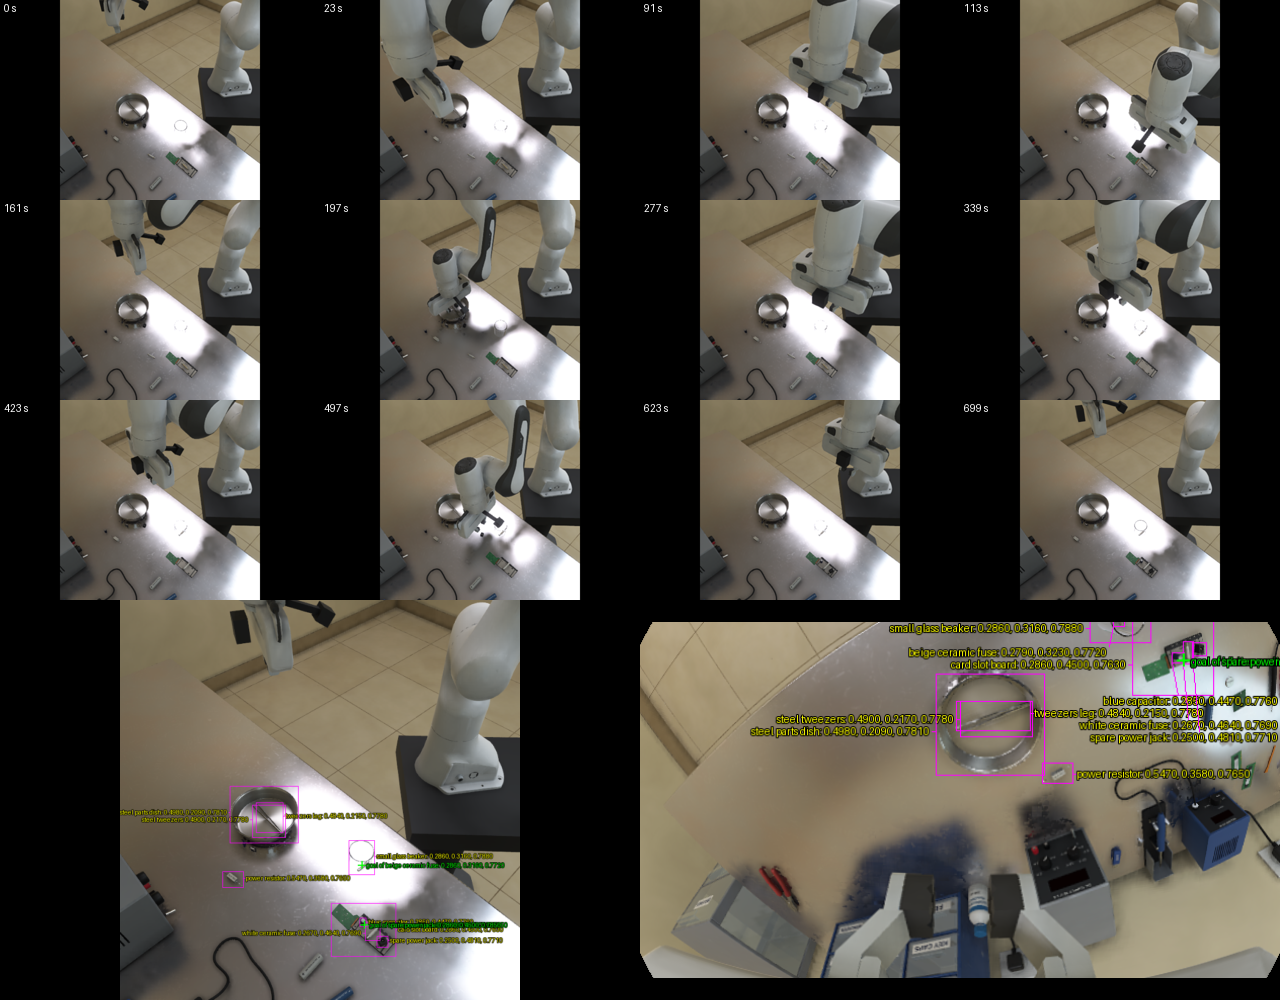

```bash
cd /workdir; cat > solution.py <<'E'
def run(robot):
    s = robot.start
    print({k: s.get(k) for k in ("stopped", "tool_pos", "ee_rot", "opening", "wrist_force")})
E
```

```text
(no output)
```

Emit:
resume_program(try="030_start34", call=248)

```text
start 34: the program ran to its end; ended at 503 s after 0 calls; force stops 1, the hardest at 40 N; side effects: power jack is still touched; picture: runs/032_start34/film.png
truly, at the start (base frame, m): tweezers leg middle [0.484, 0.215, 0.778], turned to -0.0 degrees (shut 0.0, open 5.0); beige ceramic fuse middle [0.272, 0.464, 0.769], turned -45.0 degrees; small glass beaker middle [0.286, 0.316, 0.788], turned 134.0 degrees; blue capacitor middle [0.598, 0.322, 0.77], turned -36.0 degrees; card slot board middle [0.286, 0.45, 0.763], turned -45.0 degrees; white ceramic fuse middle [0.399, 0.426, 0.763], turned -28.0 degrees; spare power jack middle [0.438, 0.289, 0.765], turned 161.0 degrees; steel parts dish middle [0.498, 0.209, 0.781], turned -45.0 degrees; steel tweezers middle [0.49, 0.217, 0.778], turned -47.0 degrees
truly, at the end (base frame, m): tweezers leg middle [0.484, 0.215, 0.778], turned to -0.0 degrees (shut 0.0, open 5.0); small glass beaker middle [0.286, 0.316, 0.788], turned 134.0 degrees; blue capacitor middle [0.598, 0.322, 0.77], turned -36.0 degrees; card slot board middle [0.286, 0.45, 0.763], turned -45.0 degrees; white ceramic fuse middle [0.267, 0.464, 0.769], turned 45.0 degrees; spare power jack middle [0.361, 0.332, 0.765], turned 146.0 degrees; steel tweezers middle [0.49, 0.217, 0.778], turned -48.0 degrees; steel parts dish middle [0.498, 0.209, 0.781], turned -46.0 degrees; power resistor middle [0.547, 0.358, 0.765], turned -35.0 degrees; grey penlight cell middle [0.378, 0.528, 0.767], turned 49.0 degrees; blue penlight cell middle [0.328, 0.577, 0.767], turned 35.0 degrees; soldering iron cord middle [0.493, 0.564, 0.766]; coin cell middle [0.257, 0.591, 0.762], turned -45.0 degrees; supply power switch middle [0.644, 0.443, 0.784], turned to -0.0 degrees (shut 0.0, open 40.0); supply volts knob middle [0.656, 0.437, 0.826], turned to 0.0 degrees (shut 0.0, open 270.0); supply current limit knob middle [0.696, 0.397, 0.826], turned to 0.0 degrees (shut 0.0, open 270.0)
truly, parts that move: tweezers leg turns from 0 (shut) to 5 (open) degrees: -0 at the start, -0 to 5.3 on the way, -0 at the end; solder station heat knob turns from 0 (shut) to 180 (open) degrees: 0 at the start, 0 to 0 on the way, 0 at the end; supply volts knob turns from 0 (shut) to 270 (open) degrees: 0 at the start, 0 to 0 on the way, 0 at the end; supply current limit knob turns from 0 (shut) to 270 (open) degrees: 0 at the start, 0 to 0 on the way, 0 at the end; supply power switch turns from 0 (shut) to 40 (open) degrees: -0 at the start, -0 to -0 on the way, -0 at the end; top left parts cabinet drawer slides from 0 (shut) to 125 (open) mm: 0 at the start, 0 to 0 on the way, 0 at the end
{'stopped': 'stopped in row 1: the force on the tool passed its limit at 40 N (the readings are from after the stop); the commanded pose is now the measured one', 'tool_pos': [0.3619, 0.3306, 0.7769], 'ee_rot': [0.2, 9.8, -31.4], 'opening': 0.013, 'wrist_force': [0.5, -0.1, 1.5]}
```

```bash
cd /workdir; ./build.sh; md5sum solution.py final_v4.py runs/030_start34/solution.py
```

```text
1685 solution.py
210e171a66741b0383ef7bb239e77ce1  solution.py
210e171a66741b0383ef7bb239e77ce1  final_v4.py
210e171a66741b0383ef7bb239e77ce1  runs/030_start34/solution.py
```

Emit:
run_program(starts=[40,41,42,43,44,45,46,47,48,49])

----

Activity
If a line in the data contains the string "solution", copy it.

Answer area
cd /workdir; cat > solution.py <<'E'
cd /workdir; ./build.sh; md5sum solution.py final_v4.py runs/030_start34/solution.py
1685 solution.py
210e171a66741b0383ef7bb239e77ce1  solution.py
210e171a66741b0383ef7bb239e77ce1  runs/030_start34/solution.py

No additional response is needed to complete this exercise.